A fé aqui foi abordada como uma necessidade humana patente depois de anos de reflexões, a qual não promete só no pós-morte, mas na vida também pode-se sentir seus efeitos. Também nada tem a ver com essas crendices de cartas e tarôs (isso não é fé). Portanto, sua “solidão cósmica” não seria um claro sintoma da ausência da fé? E o fato de você não ter certeza da inexistência de Deus não seria uma indicação clara de que seus argumentos são insuficientes para provar que ele não exista?

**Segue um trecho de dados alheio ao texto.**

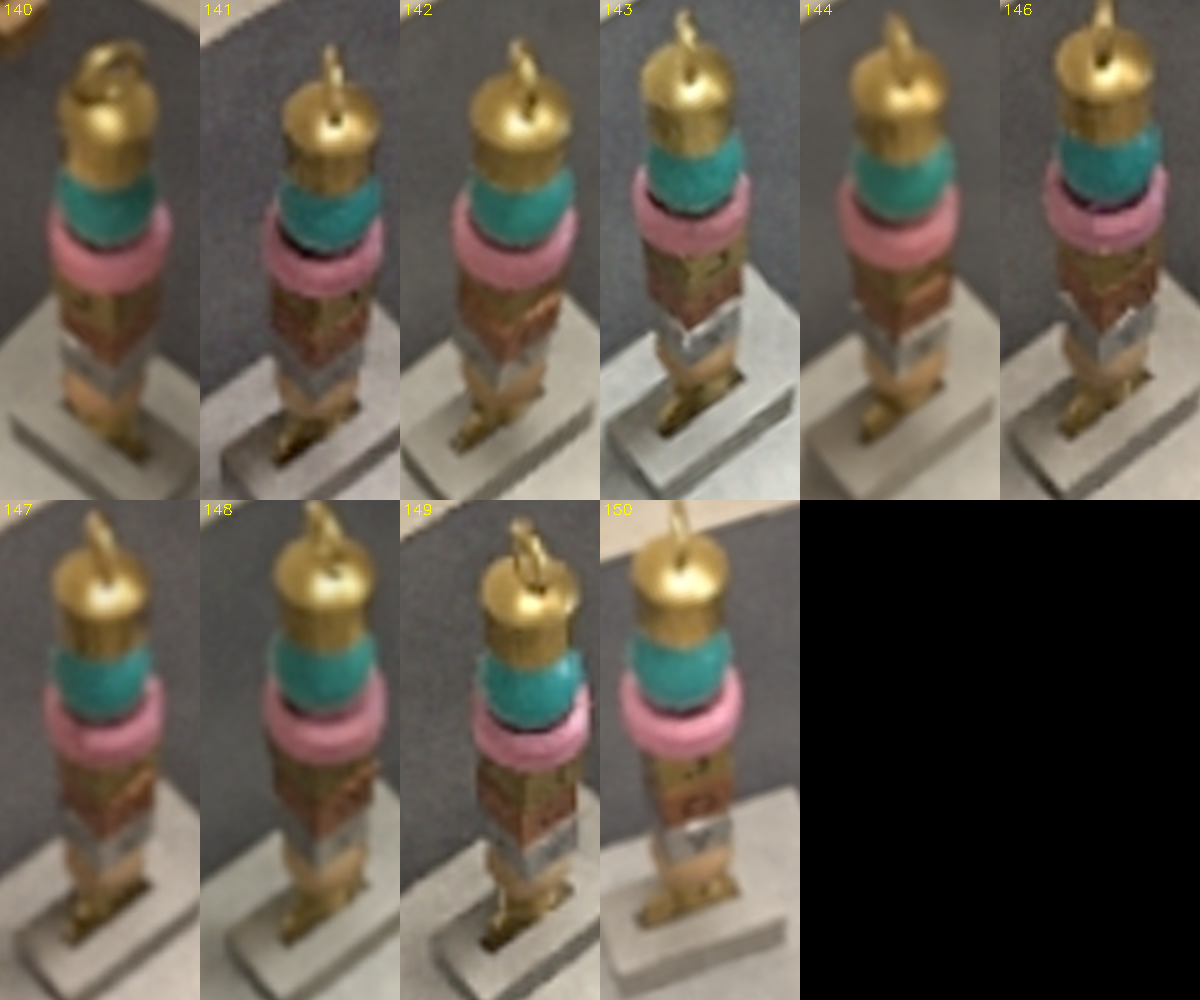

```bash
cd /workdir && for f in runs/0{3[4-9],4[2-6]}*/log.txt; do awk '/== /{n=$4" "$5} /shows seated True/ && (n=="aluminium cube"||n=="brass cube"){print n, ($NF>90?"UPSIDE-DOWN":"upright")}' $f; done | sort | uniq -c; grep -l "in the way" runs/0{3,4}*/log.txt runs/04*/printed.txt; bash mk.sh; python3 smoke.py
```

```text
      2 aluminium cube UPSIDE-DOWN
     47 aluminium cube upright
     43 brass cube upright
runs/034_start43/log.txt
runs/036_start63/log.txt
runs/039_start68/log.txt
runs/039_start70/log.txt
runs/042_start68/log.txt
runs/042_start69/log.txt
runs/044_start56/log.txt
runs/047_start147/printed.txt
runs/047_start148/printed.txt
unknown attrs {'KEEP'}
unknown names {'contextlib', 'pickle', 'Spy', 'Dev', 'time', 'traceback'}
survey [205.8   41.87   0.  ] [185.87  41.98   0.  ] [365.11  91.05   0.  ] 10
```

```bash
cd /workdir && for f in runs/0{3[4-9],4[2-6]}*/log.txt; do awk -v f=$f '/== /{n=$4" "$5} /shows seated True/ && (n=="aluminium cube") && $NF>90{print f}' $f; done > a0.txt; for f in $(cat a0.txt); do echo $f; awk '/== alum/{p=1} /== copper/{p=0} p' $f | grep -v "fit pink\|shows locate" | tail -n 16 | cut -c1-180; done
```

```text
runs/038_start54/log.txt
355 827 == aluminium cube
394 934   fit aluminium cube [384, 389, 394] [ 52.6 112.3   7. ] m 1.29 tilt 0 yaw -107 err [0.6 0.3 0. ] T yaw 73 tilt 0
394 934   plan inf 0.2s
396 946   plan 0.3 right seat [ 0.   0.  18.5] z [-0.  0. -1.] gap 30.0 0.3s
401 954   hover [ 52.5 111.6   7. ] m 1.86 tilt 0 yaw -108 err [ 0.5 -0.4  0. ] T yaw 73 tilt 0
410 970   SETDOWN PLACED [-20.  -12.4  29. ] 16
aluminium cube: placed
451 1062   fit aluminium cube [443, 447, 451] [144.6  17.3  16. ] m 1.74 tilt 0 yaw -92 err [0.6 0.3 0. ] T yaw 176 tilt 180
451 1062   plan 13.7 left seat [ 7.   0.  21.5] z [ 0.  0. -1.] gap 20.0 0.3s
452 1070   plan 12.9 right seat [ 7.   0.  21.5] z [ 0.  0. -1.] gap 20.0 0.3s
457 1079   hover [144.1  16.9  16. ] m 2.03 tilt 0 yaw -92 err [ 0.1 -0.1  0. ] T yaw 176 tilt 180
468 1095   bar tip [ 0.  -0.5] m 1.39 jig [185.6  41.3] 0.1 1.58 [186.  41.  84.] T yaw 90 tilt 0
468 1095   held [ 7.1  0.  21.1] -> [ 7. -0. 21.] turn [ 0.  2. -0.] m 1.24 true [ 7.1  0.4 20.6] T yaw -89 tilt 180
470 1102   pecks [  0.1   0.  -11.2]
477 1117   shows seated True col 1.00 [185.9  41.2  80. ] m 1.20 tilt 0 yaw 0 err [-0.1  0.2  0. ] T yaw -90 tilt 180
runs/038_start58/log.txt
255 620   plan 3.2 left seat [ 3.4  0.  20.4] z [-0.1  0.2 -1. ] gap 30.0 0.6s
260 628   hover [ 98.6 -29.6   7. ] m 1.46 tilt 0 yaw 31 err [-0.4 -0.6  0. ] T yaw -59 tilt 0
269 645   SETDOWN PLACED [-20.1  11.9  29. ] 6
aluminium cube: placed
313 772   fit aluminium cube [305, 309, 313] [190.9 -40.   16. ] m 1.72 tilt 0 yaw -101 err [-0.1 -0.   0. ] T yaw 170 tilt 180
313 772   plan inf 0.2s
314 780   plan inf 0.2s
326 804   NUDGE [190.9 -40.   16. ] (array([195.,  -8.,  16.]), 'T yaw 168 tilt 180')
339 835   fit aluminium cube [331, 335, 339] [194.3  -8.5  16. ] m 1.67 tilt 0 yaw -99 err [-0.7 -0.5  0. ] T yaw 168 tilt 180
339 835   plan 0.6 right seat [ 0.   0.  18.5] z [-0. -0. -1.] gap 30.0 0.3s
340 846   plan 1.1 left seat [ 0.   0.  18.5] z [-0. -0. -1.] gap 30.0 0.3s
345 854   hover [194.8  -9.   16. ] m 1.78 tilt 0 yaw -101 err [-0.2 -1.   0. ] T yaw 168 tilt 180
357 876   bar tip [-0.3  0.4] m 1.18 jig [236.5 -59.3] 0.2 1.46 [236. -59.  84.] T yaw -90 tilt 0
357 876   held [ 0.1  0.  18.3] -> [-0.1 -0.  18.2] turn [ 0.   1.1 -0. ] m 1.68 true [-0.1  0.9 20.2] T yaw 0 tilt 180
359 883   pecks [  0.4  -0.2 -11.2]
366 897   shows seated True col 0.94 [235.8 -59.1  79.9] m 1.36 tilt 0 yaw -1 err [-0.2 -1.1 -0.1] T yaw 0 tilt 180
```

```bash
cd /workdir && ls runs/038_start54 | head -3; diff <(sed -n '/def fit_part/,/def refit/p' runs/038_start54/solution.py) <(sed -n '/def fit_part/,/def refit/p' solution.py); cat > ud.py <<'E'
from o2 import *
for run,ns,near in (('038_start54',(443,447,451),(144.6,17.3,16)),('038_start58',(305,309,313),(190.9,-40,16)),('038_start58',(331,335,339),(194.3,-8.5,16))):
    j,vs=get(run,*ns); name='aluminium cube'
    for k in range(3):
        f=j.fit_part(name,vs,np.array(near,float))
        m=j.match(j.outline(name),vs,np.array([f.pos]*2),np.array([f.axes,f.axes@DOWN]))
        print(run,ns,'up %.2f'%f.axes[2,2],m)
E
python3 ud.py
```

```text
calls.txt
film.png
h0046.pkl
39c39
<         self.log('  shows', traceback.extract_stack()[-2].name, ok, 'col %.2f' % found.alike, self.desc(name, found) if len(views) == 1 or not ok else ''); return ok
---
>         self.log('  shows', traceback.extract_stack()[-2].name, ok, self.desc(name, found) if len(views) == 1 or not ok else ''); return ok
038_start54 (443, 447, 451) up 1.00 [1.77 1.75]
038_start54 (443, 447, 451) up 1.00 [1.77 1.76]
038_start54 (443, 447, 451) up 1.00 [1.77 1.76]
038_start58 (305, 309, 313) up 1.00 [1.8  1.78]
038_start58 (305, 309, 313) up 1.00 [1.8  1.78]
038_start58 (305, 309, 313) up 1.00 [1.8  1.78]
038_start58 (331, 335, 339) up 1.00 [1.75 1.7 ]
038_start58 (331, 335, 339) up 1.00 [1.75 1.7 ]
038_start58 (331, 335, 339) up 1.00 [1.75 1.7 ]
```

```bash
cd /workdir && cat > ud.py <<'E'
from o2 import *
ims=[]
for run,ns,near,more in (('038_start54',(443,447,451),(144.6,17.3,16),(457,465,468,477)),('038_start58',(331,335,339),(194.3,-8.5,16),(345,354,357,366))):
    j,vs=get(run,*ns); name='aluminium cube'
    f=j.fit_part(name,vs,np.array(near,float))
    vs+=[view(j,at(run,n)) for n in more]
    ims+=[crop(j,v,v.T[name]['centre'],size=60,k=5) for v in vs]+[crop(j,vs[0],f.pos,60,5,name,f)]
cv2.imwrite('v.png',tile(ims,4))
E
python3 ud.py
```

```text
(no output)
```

É impossível o ser humano reunir argumentos, dentro do infinito, para provar que Deus não existe. Ele só conseguiria essa façanha se ele dominasse o próprio infinito, o que não é possível. Por exemplo, dentro da sua casa (finita), você só acredita que não existe ninguém se você conseguir percorrer toda a casa. Se você estiver só na cozinha, e não sair para os outros cômodos, jamais dirá com certeza que não existe ninguém ali. Portanto, como Deus é infinito, a não ser que o ser humano seja onisciente (conhecimento infinito), jamais poderá provar que ele não exista. Por outro lado, pela fé o ser humano percebe Deus. Mas, a estrada é longa e, como diz o texto, às vezes os ouvidos e olhos da fé funcionam melhor quando os ouvidos e olhos físicos já estiverem desgastados. Mas, se for possível antecipar, melhor.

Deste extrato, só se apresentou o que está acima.